By Ashley Strickland, CNN
(CNN) — Scientists are one step closer to understanding the origins of complex life on Earth after shedding new light on a mystery about our microbial ancestors. The key, they suspect, may lie in how simple microbes that lived billions of years ago adapted to the presence of oxygen.
Humans, like all plants, fungi and animals on Earth, are eukaryotes — organisms with cells that have a clearly defined DNA-containing nucleus and other structures such as mitochondria, organelles that provide cells with power by converting nutrients into energy.
Between 2.4 billion and 2.1 billion years ago, oxygen levels dramatically increased in Earth’s atmosphere, known as the Great Oxidation Event. A few hundred thousand years after the event, the first identifiable traces of eukaryotes, preserved as microfossils, appeared on our planet, suggesting that oxygen has long been a crucial ingredient for the evolution of complex life.
Many scientists believe that eukaryotes evolved from the combination of two types of microbes.
But in a puzzling twist, one of the microbes, known as Asgard archaea, has only been found in oxygen-deprived environments such as hydrothermal vents on the ocean floor — despite appearing to share complex similarities with eukaryotes.
Researchers have questioned how Asgards even crossed paths with other microbes that required oxygen for survival to create eukaryotes if they existed in such different environments.
But a new investigation of Asgard genomes has revealed previously unknown lineages of the microbes in shallow coastal sediments, some of which appear tolerant of and use oxygen, according to a study published February 18 in the journal Nature.
“The fact that some of the Asgards, which are our ancestors, were able to use oxygen fits in with this very well,” study coauthor Brett Baker, associate professor of marine science and integrative biology at the University of Texas at Austin, said in a statement. “Oxygen appeared in the environment, and Asgards adapted to that.

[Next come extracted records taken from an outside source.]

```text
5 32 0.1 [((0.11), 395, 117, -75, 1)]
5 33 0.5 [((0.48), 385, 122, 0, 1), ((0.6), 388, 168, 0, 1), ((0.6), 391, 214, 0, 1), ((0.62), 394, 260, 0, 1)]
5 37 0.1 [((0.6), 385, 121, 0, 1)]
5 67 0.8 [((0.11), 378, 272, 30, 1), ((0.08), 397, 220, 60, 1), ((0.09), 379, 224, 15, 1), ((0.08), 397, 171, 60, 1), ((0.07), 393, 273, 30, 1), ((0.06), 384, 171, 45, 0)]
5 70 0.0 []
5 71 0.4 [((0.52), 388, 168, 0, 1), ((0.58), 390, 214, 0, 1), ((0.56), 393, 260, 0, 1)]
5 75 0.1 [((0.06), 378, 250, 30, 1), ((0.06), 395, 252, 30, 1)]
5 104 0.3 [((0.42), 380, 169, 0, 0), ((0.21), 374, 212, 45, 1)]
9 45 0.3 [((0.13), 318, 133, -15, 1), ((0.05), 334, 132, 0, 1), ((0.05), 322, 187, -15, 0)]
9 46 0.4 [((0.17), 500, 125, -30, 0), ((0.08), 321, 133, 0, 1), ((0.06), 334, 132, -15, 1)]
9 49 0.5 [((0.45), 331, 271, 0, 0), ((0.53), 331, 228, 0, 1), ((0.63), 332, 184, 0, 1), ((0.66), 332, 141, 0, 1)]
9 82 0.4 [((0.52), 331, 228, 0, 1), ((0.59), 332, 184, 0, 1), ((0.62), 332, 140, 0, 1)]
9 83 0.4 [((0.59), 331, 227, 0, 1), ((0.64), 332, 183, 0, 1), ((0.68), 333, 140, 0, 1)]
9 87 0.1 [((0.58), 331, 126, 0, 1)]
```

They found an energetic advantage to using oxygen, and then they evolved into eukaryotes.”
Understanding the role of Asgards in the development of complex life could help solve the bigger mystery of how exactly microbes evolved into eukaryotes — and why we’re all here, Baker said.
A microbe with mythological roots
Asgard archaea, named for the celestial home of Norse gods such as Odin and Thor, is a superphylum, or a group that evolved from a common ancestor.
A single phylum within this group was first discovered in 2015 near an underwater volcano in the North Atlantic Ocean known as Loki’s Castle due to its resemblance to the horned helmet worn by the Marvel Comics character — who also happens to be a god in Norse mythology. The microbe was dubbed Lokiarchaeota.
Other phyla of Asgard microbes have also been named after gods from Norse mythology.
When compared with microbes in other superphyla, Asgards appear to be closely related to eukaryotes and contain genes only seen in complex life.
“They were hailed as sort of the missing link in the evolution of life, from single-celled microbial life to complex life like plants and animals,” Baker told CNN.
By examining samples from a broad range of environments, researchers are increasingly finding more types of Asgard microbes, such as Heimdallarchaeia, named for the guardian of Asgard.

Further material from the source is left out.